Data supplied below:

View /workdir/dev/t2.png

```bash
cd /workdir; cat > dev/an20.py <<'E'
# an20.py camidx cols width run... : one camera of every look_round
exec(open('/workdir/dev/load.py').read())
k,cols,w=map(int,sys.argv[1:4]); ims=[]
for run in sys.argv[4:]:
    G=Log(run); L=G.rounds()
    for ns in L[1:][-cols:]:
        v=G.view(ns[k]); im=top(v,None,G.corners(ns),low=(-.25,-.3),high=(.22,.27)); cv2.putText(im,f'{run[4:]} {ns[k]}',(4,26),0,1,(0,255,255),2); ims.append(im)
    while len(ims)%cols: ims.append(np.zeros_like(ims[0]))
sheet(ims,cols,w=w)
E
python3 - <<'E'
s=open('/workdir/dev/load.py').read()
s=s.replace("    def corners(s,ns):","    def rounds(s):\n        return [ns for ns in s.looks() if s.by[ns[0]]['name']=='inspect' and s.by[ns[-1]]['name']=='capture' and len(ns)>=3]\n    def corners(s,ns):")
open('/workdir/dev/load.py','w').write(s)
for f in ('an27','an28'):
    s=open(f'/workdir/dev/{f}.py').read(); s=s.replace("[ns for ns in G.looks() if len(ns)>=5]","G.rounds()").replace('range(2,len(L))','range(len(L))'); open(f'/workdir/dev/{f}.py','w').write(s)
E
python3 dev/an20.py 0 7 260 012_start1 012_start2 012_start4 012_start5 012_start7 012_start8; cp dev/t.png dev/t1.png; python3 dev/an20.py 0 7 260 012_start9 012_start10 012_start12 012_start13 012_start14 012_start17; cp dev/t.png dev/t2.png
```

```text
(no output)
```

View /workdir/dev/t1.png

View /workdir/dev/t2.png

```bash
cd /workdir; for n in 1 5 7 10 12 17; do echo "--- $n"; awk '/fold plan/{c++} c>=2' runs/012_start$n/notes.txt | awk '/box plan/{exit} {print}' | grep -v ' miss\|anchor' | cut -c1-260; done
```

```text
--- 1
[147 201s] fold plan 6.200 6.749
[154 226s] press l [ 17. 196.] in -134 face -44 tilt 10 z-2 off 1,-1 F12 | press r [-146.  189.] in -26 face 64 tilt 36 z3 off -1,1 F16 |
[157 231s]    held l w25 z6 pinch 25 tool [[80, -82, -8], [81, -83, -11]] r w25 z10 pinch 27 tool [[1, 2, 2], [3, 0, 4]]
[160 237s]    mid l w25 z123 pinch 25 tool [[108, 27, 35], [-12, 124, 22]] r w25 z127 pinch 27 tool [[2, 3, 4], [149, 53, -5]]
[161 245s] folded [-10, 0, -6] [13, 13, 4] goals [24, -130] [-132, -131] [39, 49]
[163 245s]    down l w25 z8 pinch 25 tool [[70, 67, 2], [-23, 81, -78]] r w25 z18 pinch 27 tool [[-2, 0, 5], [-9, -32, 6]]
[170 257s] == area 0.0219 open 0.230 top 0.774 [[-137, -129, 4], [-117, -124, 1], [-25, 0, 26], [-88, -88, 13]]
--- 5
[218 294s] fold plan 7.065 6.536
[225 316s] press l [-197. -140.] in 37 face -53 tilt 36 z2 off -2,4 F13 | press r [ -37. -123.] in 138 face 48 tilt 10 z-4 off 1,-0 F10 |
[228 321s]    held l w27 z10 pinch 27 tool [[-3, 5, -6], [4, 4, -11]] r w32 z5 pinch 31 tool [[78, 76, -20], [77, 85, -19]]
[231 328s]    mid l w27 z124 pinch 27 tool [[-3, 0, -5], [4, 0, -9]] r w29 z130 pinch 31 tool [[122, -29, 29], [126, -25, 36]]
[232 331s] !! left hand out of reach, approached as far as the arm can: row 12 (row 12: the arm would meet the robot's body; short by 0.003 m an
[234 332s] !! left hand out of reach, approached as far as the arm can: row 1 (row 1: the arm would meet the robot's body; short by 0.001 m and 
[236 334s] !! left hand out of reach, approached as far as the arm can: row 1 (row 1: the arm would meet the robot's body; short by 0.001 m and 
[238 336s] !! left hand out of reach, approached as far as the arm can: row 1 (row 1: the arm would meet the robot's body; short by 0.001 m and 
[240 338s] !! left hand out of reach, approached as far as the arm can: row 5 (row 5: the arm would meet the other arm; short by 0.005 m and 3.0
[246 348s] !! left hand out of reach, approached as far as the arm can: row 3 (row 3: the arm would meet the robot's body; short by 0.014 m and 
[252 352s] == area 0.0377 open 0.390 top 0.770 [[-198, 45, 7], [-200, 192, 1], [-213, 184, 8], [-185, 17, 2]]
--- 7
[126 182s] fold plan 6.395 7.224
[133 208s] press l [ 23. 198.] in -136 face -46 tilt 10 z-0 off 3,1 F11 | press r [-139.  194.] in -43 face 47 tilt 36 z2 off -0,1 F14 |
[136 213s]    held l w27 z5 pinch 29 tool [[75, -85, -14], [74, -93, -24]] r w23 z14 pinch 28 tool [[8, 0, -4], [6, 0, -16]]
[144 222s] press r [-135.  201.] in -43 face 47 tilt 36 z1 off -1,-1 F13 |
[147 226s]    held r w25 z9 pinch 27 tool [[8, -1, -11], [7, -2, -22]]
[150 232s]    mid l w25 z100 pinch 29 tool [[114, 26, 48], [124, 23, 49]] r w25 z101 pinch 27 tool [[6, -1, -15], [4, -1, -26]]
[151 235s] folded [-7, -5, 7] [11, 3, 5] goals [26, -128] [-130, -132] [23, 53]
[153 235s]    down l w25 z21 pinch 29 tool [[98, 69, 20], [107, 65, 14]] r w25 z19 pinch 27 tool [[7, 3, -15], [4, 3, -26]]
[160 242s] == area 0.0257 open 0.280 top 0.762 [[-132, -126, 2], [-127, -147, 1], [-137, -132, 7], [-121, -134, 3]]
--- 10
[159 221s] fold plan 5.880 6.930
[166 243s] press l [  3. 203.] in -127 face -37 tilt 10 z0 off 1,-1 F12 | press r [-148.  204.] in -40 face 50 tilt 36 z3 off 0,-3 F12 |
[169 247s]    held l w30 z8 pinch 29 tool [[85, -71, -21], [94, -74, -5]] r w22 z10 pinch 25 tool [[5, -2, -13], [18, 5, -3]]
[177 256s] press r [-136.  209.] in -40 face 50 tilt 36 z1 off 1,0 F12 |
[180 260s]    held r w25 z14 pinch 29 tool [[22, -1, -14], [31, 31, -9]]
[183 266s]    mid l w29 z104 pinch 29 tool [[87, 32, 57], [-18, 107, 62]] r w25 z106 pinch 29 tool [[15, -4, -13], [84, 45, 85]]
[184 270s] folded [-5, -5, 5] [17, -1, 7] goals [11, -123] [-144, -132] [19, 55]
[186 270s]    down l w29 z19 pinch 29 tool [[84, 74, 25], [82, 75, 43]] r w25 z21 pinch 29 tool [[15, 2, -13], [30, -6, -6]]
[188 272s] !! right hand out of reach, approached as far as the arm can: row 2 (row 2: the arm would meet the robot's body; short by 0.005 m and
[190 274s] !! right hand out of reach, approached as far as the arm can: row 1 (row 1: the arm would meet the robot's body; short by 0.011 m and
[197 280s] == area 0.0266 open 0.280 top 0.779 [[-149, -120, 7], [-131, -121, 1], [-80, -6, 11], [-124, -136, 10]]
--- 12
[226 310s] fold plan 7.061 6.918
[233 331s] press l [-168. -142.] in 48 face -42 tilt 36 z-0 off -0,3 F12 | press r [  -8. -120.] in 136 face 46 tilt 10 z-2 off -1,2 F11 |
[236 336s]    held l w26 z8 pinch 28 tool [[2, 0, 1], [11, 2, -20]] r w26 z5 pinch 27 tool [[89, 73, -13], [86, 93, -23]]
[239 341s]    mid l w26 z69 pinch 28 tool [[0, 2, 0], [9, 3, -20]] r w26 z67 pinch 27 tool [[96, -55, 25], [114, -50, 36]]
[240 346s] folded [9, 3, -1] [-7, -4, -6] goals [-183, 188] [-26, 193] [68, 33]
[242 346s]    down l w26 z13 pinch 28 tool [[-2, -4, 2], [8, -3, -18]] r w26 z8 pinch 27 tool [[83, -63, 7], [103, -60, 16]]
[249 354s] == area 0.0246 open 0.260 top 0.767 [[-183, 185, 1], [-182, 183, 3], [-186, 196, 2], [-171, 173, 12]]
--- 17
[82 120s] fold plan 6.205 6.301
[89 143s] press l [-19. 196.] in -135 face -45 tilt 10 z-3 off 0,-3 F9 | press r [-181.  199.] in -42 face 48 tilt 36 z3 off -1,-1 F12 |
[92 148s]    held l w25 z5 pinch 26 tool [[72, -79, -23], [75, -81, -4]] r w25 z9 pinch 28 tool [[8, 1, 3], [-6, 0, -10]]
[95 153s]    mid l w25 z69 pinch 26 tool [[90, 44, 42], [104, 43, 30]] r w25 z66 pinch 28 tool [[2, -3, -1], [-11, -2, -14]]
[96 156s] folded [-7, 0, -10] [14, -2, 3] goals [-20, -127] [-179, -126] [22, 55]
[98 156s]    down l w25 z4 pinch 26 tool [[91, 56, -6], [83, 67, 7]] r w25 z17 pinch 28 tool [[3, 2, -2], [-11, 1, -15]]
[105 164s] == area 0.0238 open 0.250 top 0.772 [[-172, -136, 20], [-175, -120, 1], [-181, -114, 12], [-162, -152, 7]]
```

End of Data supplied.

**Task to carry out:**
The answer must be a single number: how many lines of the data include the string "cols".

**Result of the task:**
5